Methods: The nationwide Flatiron Health electronic health record (EHR)-derived de-identified database (cutoff Nov 2023) was used to select adult CLL/SLL patients who initiated systemic therapy on or after 2016 and had received at least two LoT. Treatment regimens were grouped into pre-defined, mutually exclusive categories based on drug class. Most common unique groups (n≥50) based on the sequence of treatments received in first (1LoT) and second (2LoT) LoT were included. All infrequent sequences including BCL2i + aCD20ab followed by (→) cBTKi monotherapy (n=12; 1LoT → 2LoT) were excluded. OS from the initiation of 1LoT, associated with each treatment sequence, was compared between sequences using two multivariable cox proportional hazard models, with significance level of 0.05. Model1 (M1) adjusted for baseline factors including age, sex, race, ethnicity, socioeconomic status, practice type, disease subtype, RAI stage, ECOG performance status (PS), del(11q), del(13q), tri12, del(17p)/TP53, IGHV, year of initiation of 1LoT, and time from initial diagnosis to 1LoT. Model2 (M2) also considered the cumulative number of LoT as a time-dependent covariate to account for potential differences in OS due to treatments received beyond the first two LoT. The Kaplan-Meier method was used to calculate median OS.
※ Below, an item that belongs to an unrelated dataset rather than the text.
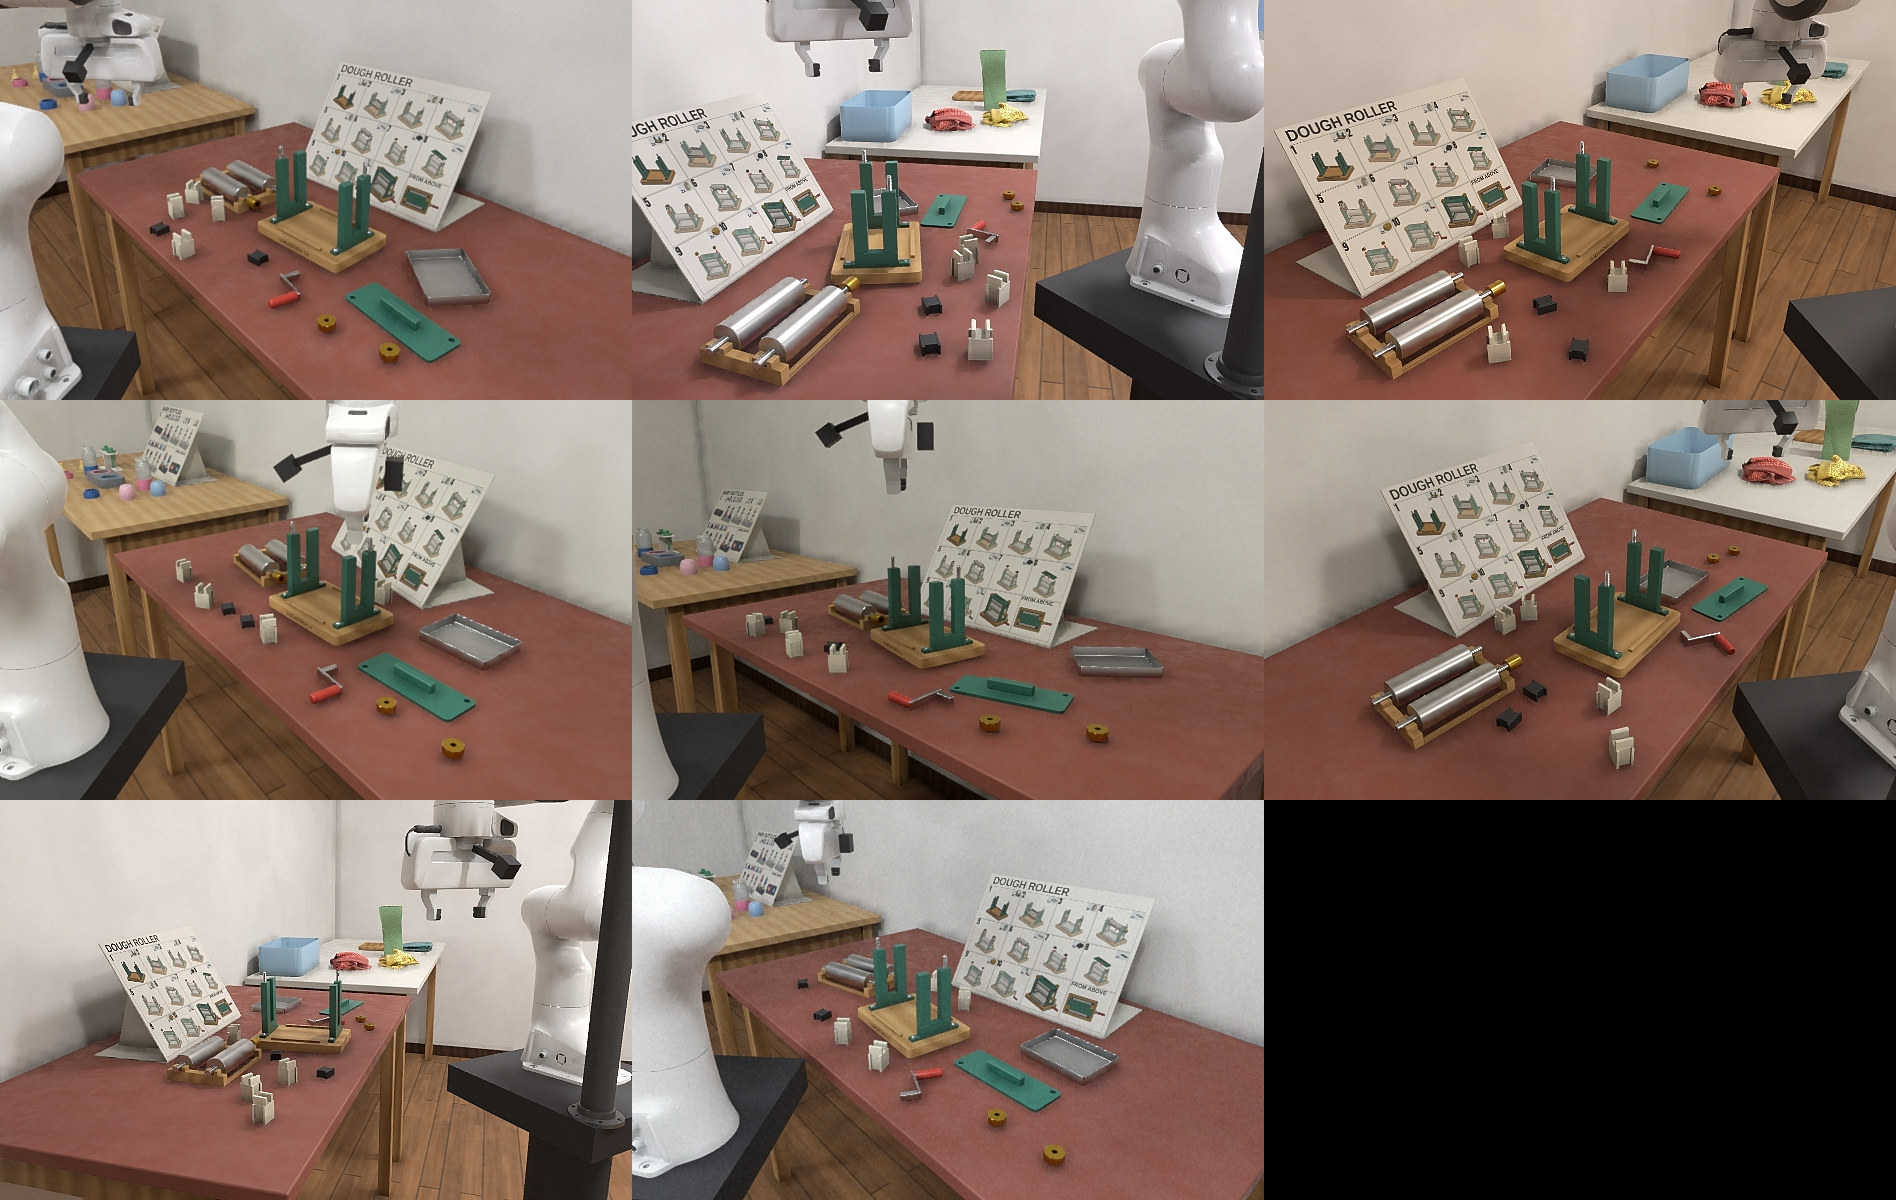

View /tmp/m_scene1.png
Results: Of 2,354 patients who met eligibility, n=1,711 (73%) received the 16 most frequent treatment sequences where the median age was 71 (IQR; 63–78) years, 63% were male, 74% non-Hispanic White, and had a median follow-up of 47 (26–69) months. Among patients with available data, 11% (148/1,365) had del(17p)/TP53 mutation, 62% (406/653) had unmutated IGHV, 91% (1,119/1,224) had ECOG PS 0/1, and 63% (651/1,039) were initially diagnosed with RAI stage 0/I. Key sequences of treatments patients received included chemoimmunotherapy (CIT) → cBTKi monotherapy (n=350; 20.5%); aCD20ab monotherapy → cBTKi monotherapy (n=201; 11.7%); aCD20ab monotherapy → BCL2i + aCD20ab (n=174; 10.2%); cBTKi monotherapy → aCD20ab monotherapy (n=108; 6.3%); aCD20ab monotherapy → CIT (n=99; 5.8%); CIT → CIT (n=94; 5.5%); cBTKi monotherapy → BCL2i + aCD20ab (n=83; 4.9%); cBTKi monotherapy → CIT (n=82; 4.8%); cBTKi monotherapy → BCL2i monotherapy (n=73; 4.3%); cBTKi monotherapy → cBTKi + aCD20ab (n=70; 4.1%); CIT → BCL2i + aCD20ab (n=65; 3.8%); and CIT → aCD20ab monotherapy (n=62; 3.6%). Compared to patients who received cBTKi monotherapy → BCL2i + aCD20ab (reference), treatment with the following sequences was associated with significantly worse OS in M1 and M2: cBTKi monotherapy → aCD20ab monotherapy (adjusted hazard ratio [aHR]: 2.47 [95%CI: 1.32–4.63]); aCD20ab monotherapy → CIT (2.68 [1.42–5.07]); and CIT → CIT (2.87 [1.54–5.34]). All other treatment sequences (vs reference) were either not significantly different in M1 and M2 or were only significantly different in M1. Median (95% CI) OS was not estimable for all sequences except for patients that received cBTKi monotherapy → aCD20ab monotherapy (63 [55–74] months).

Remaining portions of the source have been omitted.